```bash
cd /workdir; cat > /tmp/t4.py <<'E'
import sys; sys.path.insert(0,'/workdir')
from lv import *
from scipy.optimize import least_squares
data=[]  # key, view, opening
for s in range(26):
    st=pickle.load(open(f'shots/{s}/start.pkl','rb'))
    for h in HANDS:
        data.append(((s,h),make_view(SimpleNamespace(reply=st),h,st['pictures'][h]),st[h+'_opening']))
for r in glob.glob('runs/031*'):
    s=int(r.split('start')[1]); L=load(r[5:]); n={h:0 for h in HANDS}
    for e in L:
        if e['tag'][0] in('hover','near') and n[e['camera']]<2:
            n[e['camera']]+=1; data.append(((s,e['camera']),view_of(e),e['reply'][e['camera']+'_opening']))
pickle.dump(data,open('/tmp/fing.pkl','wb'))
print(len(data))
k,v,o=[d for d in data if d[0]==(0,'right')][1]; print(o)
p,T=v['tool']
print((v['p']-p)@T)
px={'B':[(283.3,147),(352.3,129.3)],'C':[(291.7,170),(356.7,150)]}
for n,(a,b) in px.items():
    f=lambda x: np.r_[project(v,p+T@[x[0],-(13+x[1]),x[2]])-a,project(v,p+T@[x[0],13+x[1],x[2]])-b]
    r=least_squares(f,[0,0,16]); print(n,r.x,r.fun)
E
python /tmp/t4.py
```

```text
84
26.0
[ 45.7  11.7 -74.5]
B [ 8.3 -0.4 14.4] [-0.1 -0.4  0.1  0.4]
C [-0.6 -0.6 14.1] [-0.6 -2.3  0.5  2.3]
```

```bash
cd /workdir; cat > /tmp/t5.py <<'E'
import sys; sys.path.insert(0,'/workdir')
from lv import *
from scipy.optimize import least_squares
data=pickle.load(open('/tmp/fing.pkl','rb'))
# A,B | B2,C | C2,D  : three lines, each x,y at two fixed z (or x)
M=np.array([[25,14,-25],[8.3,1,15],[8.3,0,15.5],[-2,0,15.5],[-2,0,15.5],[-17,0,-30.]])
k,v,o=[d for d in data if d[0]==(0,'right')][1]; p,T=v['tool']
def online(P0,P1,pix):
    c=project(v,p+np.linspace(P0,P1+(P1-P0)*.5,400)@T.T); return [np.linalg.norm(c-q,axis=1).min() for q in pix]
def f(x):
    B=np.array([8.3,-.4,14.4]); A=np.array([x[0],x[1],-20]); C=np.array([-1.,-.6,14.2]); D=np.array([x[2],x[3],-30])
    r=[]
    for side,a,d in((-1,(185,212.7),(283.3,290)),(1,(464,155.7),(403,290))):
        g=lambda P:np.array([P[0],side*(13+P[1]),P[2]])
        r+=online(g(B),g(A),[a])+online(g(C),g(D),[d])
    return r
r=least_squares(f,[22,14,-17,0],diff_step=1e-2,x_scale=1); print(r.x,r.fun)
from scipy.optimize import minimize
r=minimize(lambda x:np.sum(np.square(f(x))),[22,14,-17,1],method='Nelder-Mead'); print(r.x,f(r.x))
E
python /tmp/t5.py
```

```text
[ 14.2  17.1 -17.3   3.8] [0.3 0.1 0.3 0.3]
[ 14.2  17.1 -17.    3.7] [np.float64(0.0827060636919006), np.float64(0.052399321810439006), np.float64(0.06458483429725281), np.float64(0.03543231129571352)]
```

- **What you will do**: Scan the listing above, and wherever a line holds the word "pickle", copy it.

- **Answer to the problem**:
    st=pickle.load(open(f'shots/{s}/start.pkl','rb'))
pickle.dump(data,open('/tmp/fing.pkl','wb'))
data=pickle.load(open('/tmp/fing.pkl','rb'))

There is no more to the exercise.